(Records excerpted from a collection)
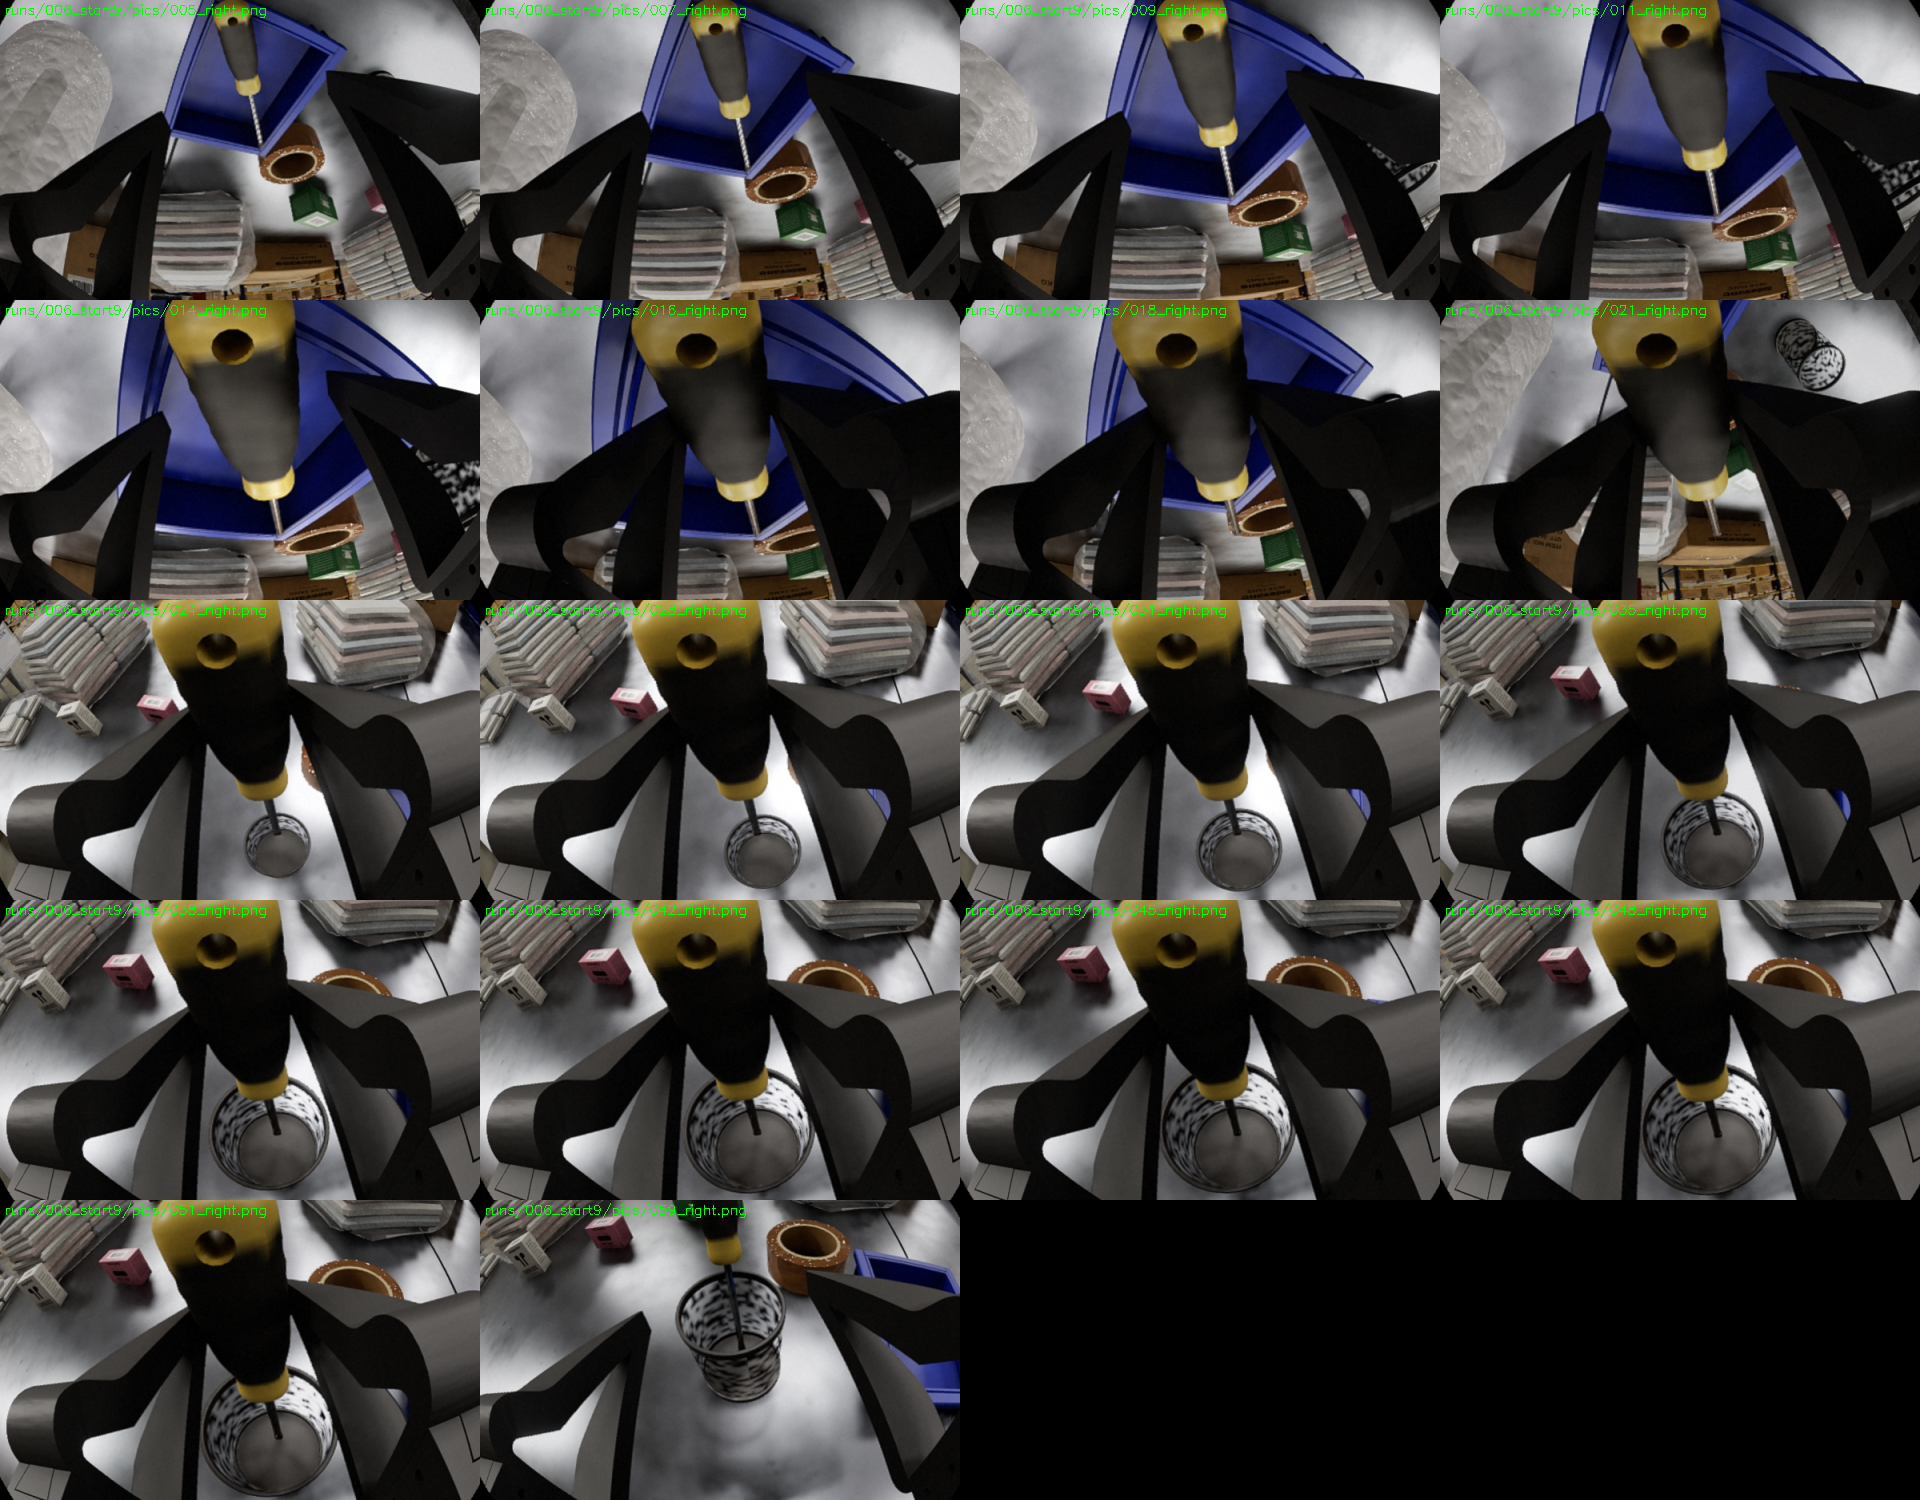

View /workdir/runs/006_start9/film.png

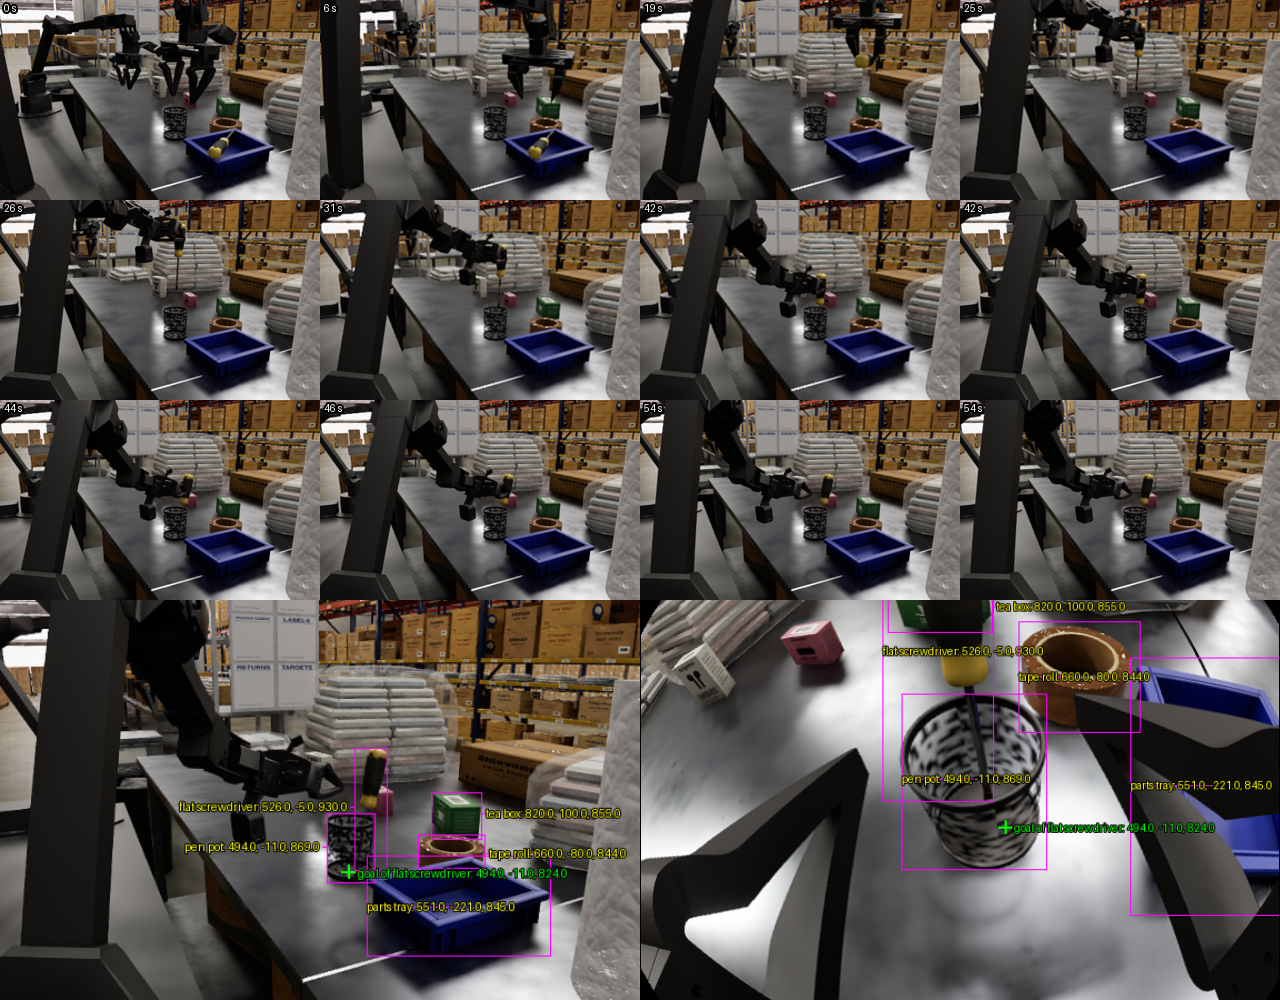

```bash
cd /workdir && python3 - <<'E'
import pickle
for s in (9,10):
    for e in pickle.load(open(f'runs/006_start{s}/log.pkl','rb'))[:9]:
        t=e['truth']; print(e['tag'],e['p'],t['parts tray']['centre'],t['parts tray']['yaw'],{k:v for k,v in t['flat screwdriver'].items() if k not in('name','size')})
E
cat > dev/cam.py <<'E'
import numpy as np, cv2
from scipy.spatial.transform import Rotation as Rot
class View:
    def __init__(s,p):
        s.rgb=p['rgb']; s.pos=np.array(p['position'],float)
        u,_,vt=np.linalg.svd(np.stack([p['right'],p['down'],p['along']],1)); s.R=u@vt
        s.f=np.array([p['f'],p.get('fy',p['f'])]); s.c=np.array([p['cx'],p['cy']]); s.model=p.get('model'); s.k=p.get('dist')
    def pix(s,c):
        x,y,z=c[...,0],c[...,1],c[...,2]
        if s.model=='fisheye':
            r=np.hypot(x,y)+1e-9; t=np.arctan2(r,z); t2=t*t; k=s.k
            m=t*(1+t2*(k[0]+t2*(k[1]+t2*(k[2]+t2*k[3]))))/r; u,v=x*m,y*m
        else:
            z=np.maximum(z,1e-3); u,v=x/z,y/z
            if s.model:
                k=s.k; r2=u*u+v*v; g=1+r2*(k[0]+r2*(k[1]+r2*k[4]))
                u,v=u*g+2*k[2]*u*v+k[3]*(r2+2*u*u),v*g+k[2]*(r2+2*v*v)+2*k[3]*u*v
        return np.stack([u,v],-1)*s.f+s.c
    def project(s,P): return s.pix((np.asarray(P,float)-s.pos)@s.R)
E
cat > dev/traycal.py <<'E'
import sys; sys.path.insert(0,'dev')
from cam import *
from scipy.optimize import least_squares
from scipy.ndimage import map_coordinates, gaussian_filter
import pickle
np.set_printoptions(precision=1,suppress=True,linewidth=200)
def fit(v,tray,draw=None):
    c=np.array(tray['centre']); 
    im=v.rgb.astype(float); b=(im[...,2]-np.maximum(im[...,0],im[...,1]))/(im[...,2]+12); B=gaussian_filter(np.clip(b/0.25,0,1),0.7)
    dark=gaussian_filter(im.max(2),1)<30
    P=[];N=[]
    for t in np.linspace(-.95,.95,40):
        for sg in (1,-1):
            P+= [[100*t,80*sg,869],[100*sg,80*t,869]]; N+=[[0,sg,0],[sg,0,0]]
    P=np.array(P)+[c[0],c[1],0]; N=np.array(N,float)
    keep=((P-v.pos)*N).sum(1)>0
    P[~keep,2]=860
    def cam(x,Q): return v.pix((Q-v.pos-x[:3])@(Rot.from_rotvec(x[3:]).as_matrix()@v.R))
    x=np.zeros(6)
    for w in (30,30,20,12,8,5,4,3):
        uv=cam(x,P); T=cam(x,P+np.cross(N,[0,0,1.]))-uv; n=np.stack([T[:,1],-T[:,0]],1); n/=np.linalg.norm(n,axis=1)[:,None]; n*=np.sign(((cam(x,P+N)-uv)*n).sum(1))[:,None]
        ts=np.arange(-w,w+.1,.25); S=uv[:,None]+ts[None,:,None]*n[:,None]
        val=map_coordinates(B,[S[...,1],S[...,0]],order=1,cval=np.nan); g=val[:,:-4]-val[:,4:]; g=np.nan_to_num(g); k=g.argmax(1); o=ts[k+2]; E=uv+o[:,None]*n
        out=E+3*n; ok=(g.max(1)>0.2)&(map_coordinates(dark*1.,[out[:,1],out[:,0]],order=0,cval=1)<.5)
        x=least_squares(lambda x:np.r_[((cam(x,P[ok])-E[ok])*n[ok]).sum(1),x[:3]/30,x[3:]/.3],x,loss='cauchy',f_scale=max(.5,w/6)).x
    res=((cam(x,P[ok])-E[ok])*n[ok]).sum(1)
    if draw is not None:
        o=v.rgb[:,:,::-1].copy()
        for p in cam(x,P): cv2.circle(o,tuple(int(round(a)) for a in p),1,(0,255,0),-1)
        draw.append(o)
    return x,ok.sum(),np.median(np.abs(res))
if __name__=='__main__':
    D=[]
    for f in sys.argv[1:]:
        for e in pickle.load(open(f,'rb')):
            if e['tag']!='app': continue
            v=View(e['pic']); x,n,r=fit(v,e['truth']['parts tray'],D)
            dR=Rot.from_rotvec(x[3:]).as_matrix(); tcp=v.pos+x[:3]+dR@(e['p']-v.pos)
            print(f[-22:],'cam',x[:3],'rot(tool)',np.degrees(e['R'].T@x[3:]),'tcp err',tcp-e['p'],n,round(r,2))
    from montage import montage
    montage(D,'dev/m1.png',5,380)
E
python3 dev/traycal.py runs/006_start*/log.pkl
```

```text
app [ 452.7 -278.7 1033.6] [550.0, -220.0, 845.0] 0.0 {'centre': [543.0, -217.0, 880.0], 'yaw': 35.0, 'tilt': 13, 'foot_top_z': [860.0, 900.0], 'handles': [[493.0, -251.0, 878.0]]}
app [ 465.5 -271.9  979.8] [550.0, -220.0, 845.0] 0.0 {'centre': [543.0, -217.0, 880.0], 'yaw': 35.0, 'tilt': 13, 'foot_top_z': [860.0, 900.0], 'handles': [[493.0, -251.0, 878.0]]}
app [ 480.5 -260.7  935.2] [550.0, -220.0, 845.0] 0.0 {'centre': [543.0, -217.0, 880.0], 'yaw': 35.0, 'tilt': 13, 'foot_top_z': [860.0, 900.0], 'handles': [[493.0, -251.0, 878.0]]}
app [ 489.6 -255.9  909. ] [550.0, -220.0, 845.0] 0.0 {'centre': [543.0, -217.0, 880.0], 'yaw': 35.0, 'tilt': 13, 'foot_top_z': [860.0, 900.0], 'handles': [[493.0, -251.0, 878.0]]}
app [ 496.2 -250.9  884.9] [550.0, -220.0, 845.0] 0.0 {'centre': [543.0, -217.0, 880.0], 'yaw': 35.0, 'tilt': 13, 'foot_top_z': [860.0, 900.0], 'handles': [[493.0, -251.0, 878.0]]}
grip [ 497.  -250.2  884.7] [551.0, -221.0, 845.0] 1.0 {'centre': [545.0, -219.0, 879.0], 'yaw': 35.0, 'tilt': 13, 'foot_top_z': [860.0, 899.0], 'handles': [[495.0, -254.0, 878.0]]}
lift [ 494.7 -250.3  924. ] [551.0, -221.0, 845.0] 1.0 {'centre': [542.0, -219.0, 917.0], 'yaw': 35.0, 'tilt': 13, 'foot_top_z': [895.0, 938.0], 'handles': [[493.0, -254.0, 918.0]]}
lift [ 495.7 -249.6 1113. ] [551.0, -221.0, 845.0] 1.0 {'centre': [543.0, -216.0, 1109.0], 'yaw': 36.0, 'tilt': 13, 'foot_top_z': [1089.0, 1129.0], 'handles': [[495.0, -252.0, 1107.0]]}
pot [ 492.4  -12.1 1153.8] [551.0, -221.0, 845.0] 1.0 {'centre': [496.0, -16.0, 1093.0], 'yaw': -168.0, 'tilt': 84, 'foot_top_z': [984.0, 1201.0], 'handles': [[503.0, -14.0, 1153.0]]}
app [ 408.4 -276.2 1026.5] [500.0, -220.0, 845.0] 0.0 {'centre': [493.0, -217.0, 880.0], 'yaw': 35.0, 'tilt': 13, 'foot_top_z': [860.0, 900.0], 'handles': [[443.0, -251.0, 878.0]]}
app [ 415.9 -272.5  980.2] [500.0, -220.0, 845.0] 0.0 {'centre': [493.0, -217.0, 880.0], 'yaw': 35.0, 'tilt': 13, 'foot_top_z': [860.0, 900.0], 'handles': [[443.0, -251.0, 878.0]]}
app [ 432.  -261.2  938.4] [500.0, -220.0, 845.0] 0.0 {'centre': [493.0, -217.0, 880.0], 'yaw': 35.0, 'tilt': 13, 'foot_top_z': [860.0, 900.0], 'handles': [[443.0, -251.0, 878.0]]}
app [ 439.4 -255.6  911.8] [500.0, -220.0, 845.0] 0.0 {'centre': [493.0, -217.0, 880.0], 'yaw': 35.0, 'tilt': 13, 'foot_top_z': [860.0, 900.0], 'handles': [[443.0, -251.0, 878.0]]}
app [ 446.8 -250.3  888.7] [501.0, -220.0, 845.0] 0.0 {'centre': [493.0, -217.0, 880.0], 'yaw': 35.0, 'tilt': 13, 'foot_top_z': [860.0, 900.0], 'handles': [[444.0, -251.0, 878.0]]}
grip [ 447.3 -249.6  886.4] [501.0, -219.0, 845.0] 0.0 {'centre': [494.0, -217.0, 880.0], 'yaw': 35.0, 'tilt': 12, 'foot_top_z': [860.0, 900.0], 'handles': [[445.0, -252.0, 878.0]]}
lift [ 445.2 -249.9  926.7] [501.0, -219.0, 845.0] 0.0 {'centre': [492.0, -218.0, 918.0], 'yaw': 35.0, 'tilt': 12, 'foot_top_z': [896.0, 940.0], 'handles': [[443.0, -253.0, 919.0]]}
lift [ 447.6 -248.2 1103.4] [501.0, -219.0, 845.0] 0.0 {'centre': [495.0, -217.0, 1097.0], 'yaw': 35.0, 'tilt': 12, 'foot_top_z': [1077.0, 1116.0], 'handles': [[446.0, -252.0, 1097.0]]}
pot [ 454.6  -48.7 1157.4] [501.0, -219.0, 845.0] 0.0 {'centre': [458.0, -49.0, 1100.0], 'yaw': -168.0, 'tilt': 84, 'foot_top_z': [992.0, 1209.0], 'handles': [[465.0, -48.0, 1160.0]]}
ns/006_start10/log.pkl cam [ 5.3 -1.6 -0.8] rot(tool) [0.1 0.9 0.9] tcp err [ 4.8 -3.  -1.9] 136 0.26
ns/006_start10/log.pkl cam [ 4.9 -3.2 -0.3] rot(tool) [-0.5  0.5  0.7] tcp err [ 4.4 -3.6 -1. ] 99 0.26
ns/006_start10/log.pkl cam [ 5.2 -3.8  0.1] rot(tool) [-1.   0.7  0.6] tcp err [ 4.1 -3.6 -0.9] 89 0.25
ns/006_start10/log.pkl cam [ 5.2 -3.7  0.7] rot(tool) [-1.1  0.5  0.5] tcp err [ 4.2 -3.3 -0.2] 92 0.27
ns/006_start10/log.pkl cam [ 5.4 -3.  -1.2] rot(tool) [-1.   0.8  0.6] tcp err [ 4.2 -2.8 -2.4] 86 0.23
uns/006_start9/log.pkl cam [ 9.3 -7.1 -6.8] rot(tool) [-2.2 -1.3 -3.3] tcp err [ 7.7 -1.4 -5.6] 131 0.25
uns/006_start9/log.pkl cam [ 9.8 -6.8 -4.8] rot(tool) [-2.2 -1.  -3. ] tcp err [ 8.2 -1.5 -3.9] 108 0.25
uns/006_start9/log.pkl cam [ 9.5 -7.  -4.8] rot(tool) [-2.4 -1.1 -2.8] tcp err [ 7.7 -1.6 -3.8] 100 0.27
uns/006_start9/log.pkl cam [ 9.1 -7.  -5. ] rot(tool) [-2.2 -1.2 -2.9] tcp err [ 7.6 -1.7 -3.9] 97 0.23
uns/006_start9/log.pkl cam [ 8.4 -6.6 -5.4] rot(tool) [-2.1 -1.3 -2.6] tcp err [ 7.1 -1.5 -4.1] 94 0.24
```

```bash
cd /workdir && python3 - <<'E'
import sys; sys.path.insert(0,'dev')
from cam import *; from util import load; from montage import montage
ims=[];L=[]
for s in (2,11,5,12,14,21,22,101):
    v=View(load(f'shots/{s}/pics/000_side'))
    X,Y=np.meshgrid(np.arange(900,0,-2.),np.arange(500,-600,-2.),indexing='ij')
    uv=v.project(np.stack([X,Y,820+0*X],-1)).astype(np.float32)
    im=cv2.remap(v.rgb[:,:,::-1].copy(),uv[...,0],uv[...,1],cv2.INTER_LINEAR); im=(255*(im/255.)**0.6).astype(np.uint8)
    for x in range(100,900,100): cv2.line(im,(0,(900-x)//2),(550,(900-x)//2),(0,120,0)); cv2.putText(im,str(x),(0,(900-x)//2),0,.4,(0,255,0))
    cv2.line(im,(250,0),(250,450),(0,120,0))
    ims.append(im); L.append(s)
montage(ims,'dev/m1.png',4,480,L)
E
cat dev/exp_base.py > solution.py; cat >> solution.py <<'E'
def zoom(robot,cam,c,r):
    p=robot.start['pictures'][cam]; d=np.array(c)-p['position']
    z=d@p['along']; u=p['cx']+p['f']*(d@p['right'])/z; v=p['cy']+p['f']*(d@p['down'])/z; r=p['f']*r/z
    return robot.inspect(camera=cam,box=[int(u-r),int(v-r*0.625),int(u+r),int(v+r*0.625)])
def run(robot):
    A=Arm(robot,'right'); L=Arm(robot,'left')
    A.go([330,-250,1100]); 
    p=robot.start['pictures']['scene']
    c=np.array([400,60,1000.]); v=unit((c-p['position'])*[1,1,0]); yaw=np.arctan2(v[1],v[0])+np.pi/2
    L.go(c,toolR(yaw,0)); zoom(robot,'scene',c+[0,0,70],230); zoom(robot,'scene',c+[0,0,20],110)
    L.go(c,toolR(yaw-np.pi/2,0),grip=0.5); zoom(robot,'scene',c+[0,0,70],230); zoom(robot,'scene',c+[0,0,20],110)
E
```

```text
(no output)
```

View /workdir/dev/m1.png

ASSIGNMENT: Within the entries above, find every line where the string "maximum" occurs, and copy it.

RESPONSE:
            z=np.maximum(z,1e-3); u,v=x/z,y/z
    im=v.rgb.astype(float); b=(im[...,2]-np.maximum(im[...,0],im[...,1]))/(im[...,2]+12); B=gaussian_filter(np.clip(b/0.25,0,1),0.7)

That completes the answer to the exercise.